The tax collector came by too.
“You’re turning the place into a regular mansion,” he said with too much arithmetic in his eyes. “A four-star palace. You must have had a peachy year, ha, ha, to afford improvements like these.” There were dollar signs in his eyes as he drove away.
This was another worry.
By now the walls, the deceitful walls, were up ten feet or more. Diosdado took a pencil and paper and did some figuring. According to his count he had piled up two thousand bags, which came to twenty thousand dollars’ worth of pennies. He was a man worth twenty thousand dollars and he did not have the cash to go in the store to buy a side of bacon or a new kitchen table, let alone more burlap bags.
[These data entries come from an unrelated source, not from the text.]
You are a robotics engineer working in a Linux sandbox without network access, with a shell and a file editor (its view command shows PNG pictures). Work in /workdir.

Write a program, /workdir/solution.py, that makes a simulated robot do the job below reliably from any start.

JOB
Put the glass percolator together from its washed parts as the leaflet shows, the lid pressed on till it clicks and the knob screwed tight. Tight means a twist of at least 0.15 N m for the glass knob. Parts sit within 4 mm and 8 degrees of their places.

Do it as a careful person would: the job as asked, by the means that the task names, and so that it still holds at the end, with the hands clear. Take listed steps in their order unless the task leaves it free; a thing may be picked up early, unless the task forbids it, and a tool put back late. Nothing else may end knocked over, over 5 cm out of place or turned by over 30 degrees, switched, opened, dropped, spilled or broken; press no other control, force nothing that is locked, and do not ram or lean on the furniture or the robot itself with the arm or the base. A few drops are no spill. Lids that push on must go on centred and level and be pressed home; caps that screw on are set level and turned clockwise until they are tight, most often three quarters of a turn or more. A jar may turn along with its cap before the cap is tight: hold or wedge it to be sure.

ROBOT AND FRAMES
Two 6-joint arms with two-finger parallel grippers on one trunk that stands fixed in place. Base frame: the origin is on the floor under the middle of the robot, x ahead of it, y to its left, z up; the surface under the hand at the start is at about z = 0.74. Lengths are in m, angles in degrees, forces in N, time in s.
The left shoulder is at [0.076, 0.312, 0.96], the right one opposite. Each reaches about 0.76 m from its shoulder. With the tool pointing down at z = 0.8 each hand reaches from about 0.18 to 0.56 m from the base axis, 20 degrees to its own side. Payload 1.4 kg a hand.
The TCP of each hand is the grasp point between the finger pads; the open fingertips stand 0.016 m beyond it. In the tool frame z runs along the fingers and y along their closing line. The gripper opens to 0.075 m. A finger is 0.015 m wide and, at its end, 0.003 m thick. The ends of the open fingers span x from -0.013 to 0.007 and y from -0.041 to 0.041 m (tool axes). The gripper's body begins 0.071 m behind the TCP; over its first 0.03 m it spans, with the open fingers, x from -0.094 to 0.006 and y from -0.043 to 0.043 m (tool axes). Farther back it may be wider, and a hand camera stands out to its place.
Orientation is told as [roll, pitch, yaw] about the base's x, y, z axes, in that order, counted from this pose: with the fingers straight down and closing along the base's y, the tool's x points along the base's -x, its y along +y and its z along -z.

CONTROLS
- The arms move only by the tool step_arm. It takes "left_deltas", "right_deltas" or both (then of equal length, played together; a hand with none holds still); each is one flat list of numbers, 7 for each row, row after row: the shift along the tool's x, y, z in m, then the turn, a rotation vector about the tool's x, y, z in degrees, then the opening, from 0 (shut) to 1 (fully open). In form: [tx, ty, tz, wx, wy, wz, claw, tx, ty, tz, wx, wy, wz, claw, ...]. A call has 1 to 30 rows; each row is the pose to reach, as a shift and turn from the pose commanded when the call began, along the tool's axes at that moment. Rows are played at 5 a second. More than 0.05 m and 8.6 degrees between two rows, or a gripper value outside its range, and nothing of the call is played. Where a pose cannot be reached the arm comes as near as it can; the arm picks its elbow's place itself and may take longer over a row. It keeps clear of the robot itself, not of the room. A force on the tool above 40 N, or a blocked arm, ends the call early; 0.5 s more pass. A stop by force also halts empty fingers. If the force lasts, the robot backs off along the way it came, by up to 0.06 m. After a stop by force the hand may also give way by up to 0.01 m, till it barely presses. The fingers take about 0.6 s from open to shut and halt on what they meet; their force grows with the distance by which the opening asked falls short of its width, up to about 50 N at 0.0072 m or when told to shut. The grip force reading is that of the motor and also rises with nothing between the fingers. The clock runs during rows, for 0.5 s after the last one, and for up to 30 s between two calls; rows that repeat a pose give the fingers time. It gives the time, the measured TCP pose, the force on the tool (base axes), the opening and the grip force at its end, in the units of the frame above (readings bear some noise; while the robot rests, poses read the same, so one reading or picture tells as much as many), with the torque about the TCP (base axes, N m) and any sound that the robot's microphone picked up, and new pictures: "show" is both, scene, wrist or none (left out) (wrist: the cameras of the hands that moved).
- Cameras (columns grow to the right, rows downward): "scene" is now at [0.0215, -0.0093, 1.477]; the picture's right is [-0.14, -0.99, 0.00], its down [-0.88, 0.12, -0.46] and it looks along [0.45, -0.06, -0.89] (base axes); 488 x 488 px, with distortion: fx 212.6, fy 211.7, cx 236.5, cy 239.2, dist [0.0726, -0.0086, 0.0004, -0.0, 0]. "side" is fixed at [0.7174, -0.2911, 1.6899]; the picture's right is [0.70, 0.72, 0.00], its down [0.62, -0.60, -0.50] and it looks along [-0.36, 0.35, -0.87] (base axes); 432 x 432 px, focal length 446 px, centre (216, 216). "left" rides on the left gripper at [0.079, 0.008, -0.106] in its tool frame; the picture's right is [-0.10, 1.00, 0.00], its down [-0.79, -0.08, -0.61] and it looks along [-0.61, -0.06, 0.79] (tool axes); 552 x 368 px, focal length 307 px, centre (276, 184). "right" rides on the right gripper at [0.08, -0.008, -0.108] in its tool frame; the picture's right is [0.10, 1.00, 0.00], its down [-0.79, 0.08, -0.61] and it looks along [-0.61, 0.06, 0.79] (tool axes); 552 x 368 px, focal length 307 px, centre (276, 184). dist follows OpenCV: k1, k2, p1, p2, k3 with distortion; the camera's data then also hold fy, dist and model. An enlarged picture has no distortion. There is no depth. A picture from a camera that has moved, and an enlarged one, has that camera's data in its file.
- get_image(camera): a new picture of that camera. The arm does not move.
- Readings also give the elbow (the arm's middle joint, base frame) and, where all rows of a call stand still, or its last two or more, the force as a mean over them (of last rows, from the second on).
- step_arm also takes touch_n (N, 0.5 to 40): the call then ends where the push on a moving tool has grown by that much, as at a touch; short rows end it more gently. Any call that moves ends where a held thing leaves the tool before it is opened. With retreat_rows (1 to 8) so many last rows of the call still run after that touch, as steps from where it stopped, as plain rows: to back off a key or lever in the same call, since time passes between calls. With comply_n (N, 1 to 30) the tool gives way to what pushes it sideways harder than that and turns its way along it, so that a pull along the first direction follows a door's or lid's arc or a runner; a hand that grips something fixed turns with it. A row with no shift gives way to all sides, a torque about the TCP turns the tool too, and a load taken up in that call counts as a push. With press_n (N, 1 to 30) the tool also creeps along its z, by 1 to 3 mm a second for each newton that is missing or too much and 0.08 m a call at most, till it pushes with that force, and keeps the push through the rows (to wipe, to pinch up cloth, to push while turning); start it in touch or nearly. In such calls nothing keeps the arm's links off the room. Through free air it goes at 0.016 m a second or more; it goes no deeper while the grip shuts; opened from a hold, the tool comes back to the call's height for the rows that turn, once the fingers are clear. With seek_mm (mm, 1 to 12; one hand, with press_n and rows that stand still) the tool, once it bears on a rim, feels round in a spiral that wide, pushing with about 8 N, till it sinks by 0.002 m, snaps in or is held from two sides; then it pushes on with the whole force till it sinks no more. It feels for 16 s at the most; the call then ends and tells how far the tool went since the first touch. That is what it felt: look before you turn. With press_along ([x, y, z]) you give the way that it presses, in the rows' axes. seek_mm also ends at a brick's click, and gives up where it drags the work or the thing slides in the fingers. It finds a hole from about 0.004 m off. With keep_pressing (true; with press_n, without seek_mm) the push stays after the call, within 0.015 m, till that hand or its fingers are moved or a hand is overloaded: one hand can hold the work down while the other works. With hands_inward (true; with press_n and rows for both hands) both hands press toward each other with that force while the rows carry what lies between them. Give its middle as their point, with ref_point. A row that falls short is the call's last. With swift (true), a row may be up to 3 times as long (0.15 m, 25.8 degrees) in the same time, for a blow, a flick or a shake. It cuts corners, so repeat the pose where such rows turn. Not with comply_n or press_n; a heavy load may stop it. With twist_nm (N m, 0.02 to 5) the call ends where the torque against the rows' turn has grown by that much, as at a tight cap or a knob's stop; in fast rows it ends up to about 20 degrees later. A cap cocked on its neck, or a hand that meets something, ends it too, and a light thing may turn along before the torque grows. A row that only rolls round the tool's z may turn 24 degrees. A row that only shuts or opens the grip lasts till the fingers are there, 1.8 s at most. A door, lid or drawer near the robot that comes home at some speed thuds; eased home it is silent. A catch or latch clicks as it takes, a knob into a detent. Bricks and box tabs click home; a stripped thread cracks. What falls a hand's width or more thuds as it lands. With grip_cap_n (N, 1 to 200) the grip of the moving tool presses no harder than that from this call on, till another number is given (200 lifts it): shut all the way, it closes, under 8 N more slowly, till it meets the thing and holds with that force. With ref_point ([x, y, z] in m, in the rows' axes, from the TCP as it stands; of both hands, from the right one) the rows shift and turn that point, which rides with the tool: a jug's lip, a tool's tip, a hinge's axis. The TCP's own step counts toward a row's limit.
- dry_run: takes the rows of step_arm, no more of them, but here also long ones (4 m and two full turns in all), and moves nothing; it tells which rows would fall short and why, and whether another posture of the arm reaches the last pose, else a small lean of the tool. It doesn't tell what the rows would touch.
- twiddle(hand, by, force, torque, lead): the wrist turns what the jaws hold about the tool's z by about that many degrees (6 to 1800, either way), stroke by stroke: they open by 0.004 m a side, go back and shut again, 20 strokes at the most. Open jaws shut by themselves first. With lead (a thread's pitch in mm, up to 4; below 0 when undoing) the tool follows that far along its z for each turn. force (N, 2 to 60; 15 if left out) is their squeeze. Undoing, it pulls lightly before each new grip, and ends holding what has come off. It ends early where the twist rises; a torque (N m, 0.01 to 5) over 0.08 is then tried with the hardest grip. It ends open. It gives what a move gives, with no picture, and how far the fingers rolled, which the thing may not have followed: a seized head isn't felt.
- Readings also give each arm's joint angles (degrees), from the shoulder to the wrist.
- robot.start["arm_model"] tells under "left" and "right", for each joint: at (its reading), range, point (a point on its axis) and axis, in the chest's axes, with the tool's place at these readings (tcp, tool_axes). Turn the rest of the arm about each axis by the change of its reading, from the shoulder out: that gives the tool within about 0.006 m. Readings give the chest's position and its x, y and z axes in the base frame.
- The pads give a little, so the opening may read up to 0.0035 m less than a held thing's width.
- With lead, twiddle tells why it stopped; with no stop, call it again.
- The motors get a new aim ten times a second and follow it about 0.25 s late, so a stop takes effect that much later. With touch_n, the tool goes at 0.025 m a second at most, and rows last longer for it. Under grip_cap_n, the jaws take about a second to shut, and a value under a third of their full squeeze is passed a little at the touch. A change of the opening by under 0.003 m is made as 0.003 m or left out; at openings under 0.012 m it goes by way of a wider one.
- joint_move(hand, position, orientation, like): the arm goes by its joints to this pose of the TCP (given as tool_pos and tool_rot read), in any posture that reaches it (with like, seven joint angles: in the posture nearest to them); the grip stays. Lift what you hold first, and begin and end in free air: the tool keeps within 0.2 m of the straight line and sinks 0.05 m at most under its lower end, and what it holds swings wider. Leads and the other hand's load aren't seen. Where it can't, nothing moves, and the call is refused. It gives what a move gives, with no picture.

Added to this
, the chief of police and the tax collector had their mathematical eyes on him.
If no more bags would fit into the walls, any he filled from now on would have to be hidden in another way. There was no other way. Besides, Diosdado was beginning to wonder if there was any sense to piling up more pennies in secret. To collect bigger and bigger moneys and be further and further away from the possibility of spending them, to do all this heavy work and have no pay from it, nothing but some false wails put up with backbreaking labor, more labor by far than it would have taken to make true and useful adobe walls, that is, walls about which a man would not have to tell rotten lies to his trusting wife, this did not seem reasonable. His arm was very tired. It hung limp at his side, a tube of misery. He was now the slowest picker in Mr. Johannsen’s orchards.